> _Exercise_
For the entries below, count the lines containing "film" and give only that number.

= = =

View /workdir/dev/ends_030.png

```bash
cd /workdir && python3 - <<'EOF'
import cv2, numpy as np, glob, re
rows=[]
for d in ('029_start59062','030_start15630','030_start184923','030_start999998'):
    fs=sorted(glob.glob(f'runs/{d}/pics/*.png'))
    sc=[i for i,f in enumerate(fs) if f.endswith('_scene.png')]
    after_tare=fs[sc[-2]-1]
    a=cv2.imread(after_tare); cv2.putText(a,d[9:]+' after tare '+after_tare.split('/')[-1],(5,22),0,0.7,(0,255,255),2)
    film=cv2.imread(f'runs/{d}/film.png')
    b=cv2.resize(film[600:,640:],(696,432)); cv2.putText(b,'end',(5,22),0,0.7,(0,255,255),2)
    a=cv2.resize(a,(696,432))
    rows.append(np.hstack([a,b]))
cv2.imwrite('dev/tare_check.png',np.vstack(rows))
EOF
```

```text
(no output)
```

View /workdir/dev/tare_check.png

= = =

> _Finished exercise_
2